The work was different from profiling.

As a criminal investigator, Sarah had entered lives after the worst had happened—after the murders, the trauma, the irreversible damage. Her job had been to understand the past, to reconstruct events that had already occurred, to find meaning in destruction.

Now she entered lives before the worst—while there was still time to help, to ease, to accompany people through their final journey. Her job was to understand the present, to be with people as they faced the hardest challenge of their existence, to find meaning in the process of letting go.

It was harder in some ways. As a profiler, she'd been insulated by professional distance—the victims were case files, the killers were subjects to be analyzed. Now she was close, intimate, connected to the people she served.

But it was also more rewarding.

Over the following months, Sarah sat with dozens of dying patients. She held their hands, listened to their fears, helped them process the approaching end. She developed a reputation—the profiler who understood death, the hunter who had become a healer.
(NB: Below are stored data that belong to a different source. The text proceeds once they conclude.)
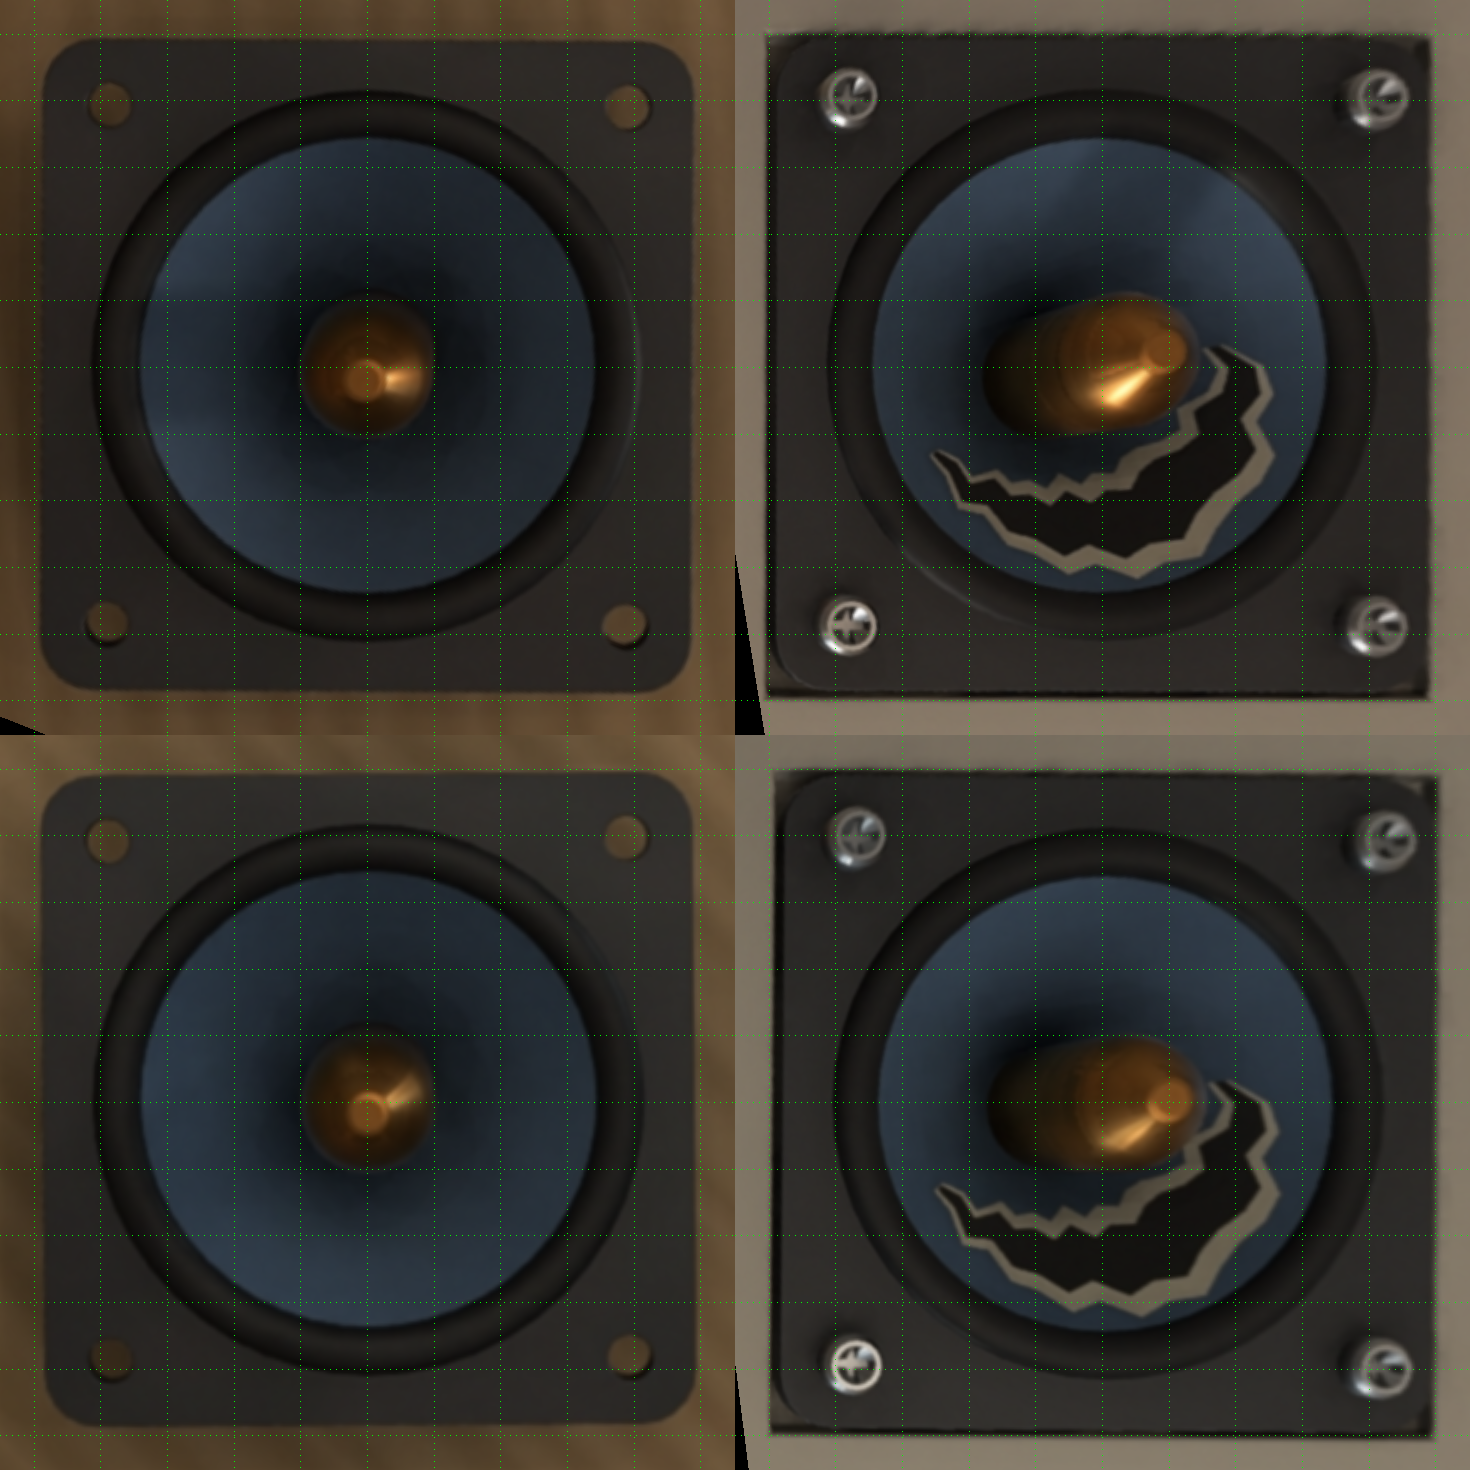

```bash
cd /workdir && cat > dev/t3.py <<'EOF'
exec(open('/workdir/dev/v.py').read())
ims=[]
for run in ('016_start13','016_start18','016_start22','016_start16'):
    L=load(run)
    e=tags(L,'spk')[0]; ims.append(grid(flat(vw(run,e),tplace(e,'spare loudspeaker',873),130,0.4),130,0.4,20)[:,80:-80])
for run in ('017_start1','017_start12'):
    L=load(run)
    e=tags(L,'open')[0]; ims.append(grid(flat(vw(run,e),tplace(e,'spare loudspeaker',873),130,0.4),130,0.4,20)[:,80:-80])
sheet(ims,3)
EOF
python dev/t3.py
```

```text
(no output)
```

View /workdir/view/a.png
Some patients wanted to talk about their lives, to review their choices and make peace with their regrets. Others wanted practical help—assistance with wills, with family conflicts, with the thousand small arrangements that had to be made before the end. Still others wanted simply to be present, to feel that they weren't alone as the darkness approached.
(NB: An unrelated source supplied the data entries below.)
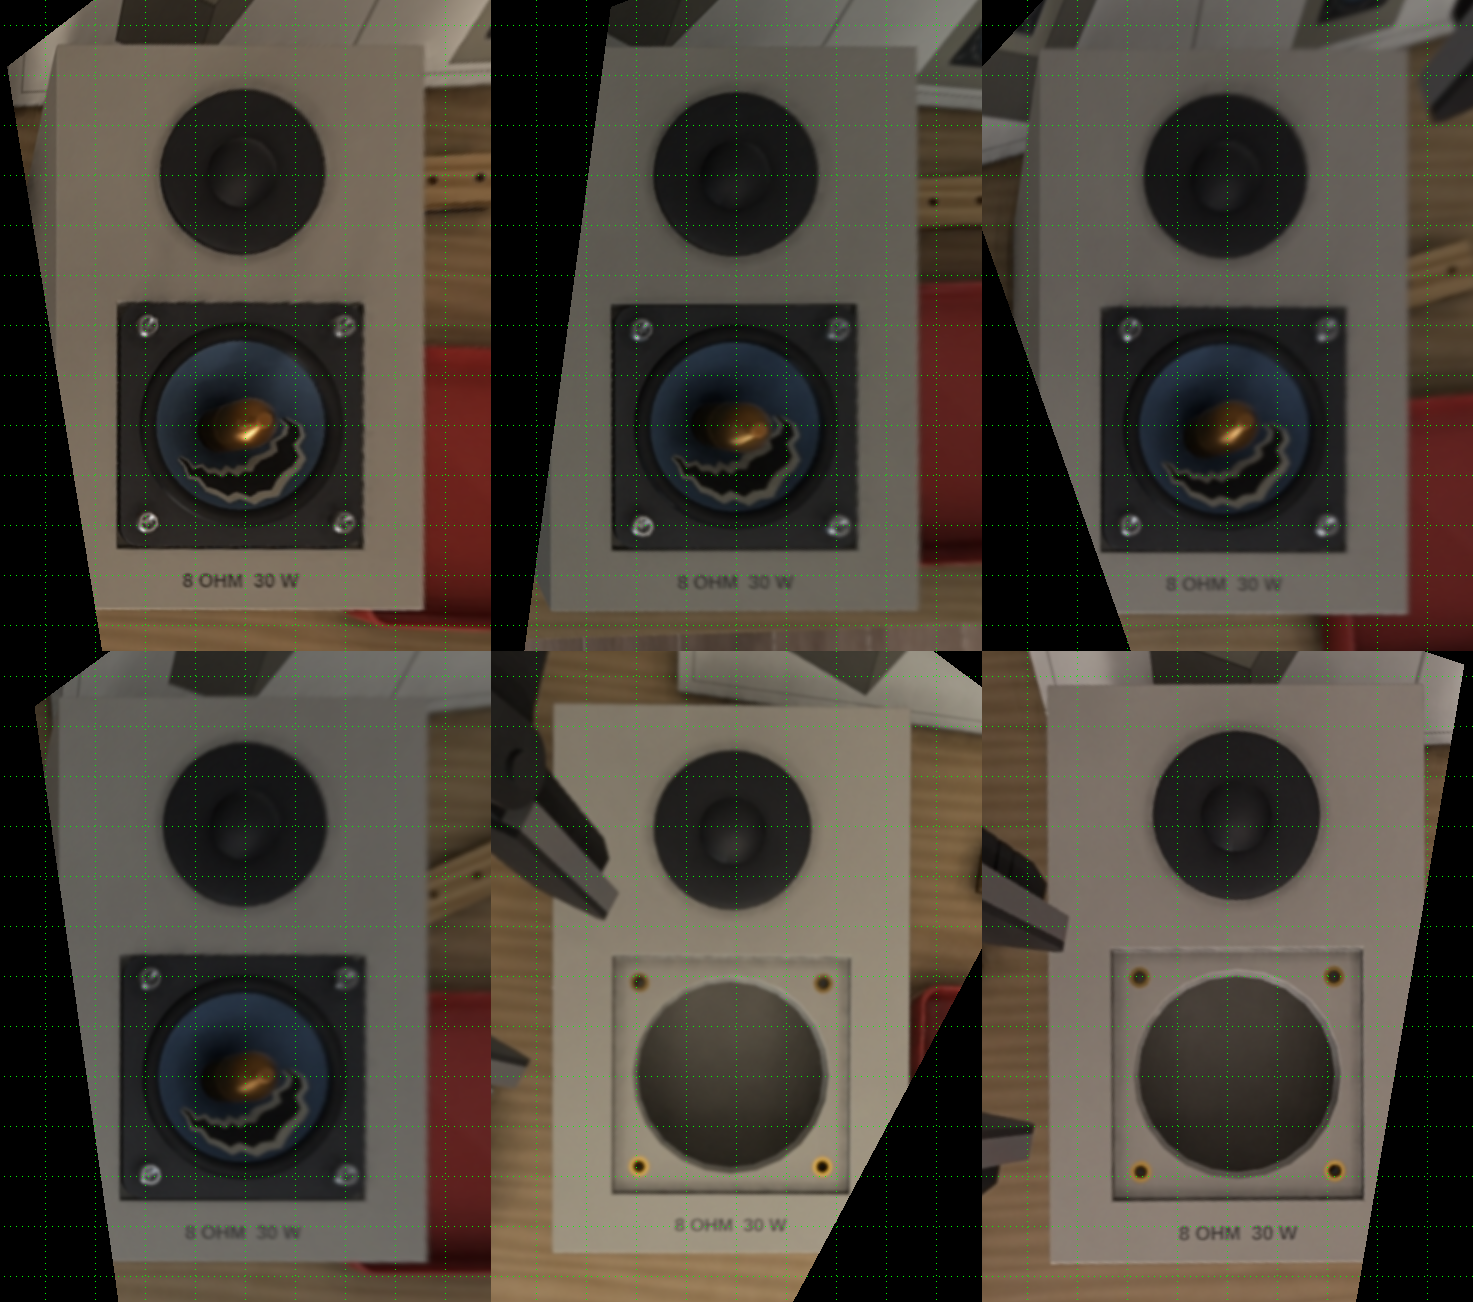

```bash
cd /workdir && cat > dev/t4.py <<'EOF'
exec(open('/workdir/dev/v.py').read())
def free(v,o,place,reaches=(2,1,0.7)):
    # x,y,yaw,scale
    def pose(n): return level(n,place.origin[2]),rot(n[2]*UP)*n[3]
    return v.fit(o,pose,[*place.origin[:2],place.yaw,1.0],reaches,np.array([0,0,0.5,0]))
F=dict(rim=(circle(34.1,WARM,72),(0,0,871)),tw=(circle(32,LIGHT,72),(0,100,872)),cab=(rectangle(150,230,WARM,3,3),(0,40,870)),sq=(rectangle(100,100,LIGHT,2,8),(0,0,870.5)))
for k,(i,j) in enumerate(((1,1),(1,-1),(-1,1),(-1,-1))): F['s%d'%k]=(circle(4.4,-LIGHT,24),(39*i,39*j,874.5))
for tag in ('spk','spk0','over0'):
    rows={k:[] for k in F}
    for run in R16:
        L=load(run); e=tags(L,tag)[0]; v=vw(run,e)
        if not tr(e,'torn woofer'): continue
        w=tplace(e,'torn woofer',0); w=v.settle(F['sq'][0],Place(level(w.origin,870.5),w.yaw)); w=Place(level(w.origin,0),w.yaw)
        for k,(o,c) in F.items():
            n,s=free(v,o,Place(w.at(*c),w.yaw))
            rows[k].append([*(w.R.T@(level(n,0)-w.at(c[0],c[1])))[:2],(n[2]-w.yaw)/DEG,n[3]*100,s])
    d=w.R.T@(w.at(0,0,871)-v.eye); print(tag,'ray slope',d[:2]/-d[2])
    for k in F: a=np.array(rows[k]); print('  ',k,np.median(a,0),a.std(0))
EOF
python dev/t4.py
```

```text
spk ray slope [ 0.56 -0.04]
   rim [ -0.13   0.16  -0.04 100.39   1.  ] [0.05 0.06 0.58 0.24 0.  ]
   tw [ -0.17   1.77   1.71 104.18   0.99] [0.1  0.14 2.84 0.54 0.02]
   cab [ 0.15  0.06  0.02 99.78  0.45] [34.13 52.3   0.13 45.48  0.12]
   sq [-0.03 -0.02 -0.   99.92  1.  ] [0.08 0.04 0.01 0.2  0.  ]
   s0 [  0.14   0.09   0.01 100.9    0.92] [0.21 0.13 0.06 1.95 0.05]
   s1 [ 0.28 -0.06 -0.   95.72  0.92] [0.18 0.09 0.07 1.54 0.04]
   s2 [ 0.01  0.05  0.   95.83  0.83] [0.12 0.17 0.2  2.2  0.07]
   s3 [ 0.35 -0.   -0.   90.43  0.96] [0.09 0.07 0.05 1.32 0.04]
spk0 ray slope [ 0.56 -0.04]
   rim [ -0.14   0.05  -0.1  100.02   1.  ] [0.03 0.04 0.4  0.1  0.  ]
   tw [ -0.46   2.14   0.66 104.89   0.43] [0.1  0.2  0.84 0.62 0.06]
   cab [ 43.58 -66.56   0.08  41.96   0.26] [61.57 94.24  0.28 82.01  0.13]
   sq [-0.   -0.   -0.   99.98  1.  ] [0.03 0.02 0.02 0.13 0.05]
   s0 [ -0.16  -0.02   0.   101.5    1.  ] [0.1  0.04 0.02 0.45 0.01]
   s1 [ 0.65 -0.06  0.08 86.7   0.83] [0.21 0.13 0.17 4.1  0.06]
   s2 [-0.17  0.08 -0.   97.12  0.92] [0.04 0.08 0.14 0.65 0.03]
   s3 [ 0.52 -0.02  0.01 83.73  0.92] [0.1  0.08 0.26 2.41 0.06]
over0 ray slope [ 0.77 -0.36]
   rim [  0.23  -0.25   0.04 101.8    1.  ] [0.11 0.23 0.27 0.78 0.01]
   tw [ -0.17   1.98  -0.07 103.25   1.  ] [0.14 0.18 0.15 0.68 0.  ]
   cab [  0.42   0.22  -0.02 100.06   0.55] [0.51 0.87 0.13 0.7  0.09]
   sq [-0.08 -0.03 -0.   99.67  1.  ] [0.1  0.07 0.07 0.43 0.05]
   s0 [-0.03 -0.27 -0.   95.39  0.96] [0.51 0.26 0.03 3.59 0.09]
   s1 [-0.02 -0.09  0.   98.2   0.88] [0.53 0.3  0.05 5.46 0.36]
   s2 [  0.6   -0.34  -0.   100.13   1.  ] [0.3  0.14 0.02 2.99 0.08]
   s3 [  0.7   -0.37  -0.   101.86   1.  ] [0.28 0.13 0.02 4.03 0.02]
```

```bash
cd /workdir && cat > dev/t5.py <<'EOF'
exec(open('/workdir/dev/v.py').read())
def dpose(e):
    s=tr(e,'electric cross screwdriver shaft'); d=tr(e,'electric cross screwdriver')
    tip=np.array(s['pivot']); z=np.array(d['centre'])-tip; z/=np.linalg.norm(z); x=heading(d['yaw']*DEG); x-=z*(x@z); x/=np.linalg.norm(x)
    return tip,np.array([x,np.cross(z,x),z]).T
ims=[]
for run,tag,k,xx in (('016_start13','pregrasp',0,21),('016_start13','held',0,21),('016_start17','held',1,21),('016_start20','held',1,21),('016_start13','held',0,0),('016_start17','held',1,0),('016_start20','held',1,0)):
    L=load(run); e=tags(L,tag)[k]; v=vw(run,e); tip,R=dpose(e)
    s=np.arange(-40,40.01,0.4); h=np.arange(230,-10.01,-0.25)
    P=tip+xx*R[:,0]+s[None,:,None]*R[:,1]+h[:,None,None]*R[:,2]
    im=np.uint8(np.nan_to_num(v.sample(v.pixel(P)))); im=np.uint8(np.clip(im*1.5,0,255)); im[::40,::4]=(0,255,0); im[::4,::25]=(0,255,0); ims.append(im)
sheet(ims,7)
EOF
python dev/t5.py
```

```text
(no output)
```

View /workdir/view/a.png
Sarah gave them what they needed.

And in giving, she found something she hadn't known she was missing.

Purpose.

---

One evening, nine months after William's death, she received a letter.
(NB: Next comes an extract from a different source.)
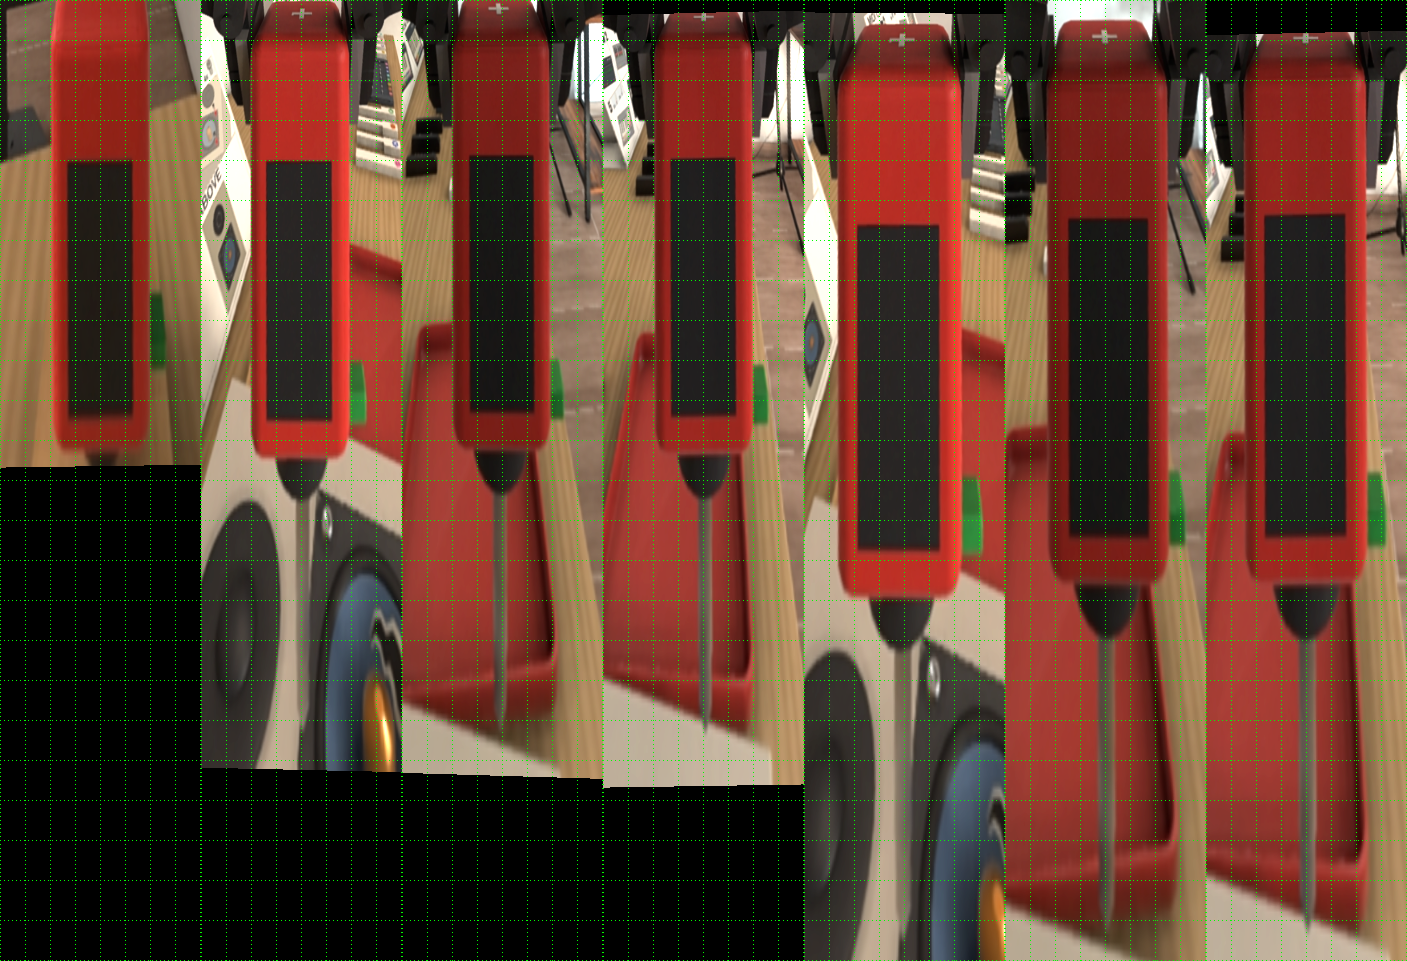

It was from Adam Hayes, writing from federal prison in Colorado. The envelope had been opened and resealed by security, but the letter inside was intact.

*Dear Sarah,*

*I heard about your new work. The hospice, the counseling, the patients you're helping face their deaths with dignity. I'm glad.*

*People have told me I should feel betrayed—that you used what I taught you to build something that undermines my legacy. That you've taken my philosophy and made it... acceptable. Mainstream.*

*But I don't see it that way.*

*What I wanted, more than anything, was for people to stop fearing death. To see it as a natural part of existence rather than a tragedy to be avoided at all costs. I believed—still believe—that helping people die peacefully is an act of love, not violence.*

*The methods I used were wrong. I see that now, after years of reflection in this cell. I was so certain of my righteousness that I couldn't see the harm I was causing—to the families of my collaborators, to the legal systems I undermined, to the broader conversation about end-of-life care that my crimes have complicated.*

*But the core of what I believed wasn't wrong. Death can be beautiful. Dying can be meaningful. People deserve the right to face their end with dignity and choice.*

*You're doing what I should have done—working within the system, changing minds through example rather than spectacle. The patients you help will live better because they're dying better. And that matters more than any art I ever created.*

*I don't expect forgiveness. What I did to you, to Emily, to all the families my work has devastated—it can never be forgiven. But I wanted you to know that I'm proud of what you've become. That somewhere in the darkness of my choices, a light emerged.*

*Be well, Sarah. And when your time comes—may it be far in the future—I hope you find the same peace you're giving to others.*

*Your friend,*

*Adam*

Sarah read the letter twice, then folded it carefully and placed it in the drawer beside her bed.

She wasn't sure she believed Adam's contrition. Killers were skilled at manipulation, at saying what others wanted to hear. His words might be genuine, or they might be another move in a game she couldn't see.

But it didn't matter.

What mattered was the work. The patients. The hundreds of small moments of connection that gave meaning to lives approaching their end.

What mattered was that she'd finally found a way to use her gift—not to hunt death, but to honor it.

She folded his letter and placed it in the drawer beside Adam's.